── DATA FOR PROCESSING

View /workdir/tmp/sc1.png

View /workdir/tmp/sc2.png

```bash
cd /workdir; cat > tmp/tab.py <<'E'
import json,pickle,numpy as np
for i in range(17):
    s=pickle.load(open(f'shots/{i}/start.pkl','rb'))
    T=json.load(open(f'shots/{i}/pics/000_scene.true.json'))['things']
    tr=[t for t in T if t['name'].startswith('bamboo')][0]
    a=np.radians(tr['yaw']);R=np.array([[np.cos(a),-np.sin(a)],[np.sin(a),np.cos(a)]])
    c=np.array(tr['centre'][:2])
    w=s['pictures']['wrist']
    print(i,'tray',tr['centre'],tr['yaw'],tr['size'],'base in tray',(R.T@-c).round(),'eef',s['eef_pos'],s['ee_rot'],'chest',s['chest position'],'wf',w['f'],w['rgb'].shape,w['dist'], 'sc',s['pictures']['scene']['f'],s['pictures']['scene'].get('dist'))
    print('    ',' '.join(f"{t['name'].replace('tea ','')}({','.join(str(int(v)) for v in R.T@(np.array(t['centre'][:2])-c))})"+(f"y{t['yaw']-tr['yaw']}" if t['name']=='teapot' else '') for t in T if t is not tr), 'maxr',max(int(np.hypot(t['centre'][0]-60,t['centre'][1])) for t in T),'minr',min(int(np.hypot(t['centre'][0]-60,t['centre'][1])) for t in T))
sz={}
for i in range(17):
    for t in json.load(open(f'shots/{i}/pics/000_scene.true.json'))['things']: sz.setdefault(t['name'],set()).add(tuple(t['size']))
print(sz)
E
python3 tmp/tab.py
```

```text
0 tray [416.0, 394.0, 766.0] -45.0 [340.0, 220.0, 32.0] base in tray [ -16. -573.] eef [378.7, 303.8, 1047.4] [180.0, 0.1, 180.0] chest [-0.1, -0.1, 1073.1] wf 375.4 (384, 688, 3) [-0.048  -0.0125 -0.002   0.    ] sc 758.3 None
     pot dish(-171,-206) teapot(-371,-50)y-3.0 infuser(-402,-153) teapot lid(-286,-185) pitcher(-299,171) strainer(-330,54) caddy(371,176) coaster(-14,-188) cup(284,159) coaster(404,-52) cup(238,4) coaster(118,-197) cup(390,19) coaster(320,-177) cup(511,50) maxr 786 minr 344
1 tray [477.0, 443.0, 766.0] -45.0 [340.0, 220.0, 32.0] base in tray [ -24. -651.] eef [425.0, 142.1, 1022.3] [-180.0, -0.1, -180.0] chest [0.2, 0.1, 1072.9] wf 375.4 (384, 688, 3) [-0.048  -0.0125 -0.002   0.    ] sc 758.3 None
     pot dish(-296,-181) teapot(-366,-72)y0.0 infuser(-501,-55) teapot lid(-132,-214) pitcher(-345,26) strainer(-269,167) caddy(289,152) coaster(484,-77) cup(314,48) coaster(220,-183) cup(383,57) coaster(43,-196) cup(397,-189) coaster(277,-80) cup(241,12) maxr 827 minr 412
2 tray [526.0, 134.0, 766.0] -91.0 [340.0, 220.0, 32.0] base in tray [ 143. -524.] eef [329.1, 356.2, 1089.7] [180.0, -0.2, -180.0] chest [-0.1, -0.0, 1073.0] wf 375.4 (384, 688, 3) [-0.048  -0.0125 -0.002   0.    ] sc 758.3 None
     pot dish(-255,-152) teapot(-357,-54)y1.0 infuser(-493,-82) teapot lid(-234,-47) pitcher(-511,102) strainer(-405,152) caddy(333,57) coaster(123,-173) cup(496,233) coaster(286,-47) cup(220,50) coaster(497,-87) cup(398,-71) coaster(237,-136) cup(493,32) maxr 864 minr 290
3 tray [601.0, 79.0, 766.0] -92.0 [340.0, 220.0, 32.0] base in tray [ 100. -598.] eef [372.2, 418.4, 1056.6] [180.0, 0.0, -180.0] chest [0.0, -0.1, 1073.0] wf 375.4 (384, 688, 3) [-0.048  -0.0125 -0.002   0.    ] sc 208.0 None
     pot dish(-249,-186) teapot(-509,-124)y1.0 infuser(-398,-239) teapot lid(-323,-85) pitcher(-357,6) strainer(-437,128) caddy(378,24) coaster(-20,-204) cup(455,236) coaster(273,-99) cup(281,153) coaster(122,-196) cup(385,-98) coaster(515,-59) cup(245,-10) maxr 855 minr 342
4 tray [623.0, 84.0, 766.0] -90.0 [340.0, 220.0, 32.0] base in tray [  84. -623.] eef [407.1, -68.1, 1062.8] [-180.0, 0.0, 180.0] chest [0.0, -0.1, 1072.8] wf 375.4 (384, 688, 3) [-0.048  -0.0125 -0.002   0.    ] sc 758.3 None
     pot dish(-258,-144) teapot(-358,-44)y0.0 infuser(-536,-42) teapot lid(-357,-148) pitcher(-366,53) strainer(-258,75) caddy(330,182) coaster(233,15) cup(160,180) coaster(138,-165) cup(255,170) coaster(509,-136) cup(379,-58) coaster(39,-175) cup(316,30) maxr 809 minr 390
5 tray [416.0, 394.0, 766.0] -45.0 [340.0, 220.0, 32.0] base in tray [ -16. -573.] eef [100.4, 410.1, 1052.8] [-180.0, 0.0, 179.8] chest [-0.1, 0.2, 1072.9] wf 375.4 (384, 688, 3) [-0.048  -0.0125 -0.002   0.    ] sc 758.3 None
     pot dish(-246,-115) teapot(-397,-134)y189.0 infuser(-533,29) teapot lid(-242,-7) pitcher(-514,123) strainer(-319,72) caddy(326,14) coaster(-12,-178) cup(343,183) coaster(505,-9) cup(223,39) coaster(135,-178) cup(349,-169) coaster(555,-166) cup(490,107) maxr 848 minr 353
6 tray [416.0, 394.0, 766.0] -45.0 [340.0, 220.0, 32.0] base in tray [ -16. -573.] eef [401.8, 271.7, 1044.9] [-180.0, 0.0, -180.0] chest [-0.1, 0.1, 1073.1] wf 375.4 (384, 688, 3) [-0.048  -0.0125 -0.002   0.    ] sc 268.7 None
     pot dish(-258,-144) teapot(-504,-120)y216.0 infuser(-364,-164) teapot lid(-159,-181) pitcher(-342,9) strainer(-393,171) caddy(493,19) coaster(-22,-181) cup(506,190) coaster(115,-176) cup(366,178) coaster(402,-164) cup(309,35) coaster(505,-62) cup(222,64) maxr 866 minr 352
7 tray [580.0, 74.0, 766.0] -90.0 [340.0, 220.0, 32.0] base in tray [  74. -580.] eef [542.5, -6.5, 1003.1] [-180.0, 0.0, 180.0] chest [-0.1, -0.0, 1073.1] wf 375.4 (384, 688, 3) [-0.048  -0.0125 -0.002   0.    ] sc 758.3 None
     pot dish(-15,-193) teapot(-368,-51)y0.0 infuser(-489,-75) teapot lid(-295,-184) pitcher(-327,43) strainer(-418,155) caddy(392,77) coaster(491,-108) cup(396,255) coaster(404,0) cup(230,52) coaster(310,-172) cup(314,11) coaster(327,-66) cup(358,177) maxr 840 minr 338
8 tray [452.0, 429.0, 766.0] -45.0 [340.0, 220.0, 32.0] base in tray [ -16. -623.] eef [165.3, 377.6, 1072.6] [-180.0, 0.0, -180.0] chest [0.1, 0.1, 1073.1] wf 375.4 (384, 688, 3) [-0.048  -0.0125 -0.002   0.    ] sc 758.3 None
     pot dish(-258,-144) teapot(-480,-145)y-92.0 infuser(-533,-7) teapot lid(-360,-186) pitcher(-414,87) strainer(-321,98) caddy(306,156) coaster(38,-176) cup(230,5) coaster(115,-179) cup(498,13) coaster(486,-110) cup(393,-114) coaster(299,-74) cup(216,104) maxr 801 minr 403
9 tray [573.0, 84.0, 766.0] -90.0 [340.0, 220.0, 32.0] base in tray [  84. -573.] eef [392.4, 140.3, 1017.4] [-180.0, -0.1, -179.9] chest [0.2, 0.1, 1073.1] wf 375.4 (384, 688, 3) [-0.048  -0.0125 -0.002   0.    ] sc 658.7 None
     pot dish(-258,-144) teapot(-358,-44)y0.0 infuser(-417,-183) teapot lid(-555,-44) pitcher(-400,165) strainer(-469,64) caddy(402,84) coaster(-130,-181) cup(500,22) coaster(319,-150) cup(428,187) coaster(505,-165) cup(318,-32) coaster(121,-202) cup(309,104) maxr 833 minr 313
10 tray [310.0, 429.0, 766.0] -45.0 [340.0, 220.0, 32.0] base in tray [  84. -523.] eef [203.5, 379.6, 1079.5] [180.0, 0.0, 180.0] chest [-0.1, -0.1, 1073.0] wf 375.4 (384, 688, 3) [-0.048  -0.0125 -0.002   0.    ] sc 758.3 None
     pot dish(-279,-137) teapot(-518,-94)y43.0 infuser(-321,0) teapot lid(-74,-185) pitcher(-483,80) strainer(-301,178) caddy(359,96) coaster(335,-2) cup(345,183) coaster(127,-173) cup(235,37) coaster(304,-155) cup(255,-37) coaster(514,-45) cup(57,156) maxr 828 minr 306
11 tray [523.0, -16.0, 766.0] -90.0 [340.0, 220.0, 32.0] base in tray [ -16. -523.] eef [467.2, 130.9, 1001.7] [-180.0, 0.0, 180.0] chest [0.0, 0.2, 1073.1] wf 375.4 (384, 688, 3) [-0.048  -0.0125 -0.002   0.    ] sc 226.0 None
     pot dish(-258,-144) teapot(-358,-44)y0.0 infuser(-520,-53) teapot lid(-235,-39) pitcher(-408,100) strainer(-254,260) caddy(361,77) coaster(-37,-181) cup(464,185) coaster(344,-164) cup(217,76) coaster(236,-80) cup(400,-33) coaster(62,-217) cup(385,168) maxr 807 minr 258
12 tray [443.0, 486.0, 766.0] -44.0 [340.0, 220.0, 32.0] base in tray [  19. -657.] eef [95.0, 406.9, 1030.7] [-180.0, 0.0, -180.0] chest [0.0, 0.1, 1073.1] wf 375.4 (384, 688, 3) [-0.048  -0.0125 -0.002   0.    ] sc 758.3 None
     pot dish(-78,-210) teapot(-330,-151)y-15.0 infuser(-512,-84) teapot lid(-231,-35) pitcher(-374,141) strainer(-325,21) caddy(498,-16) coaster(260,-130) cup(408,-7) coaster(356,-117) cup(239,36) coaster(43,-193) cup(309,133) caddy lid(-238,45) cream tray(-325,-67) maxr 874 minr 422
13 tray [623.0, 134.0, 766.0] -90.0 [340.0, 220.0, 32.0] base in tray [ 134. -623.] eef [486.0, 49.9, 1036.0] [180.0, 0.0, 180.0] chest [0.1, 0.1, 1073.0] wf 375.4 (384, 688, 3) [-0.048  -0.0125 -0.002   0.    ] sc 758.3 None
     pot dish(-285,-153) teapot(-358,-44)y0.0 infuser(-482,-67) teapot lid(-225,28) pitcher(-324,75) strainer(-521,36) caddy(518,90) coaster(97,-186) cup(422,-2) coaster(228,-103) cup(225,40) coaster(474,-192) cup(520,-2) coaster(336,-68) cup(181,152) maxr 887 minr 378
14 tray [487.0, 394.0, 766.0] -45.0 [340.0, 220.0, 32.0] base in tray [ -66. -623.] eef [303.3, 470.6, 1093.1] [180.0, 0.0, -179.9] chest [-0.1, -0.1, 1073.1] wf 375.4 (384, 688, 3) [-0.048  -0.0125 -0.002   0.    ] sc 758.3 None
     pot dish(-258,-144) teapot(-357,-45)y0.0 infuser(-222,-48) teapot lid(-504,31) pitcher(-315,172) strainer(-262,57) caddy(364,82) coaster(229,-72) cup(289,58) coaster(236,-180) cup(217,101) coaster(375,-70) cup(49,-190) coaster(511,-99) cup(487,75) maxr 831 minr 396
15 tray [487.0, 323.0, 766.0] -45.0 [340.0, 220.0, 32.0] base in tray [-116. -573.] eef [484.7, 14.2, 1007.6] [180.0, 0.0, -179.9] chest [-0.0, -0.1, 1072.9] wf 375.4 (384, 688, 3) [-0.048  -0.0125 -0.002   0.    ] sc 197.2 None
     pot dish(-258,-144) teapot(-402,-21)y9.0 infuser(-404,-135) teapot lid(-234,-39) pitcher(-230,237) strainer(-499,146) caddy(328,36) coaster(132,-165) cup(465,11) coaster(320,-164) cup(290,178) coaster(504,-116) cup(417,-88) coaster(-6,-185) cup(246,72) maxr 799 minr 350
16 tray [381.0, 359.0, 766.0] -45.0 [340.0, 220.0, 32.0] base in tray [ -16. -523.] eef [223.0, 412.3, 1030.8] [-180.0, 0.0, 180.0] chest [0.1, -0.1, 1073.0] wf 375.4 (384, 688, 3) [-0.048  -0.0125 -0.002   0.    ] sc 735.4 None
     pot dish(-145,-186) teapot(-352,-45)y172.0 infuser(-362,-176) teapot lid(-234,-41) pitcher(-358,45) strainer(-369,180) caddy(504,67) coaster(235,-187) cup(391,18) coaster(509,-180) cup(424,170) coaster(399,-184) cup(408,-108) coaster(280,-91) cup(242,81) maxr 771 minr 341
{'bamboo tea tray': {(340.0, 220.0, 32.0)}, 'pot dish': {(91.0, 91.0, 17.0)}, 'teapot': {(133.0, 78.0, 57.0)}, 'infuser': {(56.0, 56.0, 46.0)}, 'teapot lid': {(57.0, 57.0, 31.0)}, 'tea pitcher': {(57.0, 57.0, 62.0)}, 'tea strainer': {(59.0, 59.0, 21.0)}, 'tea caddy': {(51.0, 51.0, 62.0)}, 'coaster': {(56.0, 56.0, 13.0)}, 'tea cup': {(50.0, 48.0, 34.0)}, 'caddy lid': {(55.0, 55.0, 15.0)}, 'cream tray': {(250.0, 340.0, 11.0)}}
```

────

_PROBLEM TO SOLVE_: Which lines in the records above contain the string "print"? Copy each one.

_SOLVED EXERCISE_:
    print(i,'tray',tr['centre'],tr['yaw'],tr['size'],'base in tray',(R.T@-c).round(),'eef',s['eef_pos'],s['ee_rot'],'chest',s['chest position'],'wf',w['f'],w['rgb'].shape,w['dist'], 'sc',s['pictures']['scene']['f'],s['pictures']['scene'].get('dist'))
    print('    ',' '.join(f"{t['name'].replace('tea ','')}({','.join(str(int(v)) for v in R.T@(np.array(t['centre'][:2])-c))})"+(f"y{t['yaw']-tr['yaw']}" if t['name']=='teapot' else '') for t in T if t is not tr), 'maxr',max(int(np.hypot(t['centre'][0]-60,t['centre'][1])) for t in T),'minr',min(int(np.hypot(t['centre'][0]-60,t['centre'][1])) for t in T))
print(sz)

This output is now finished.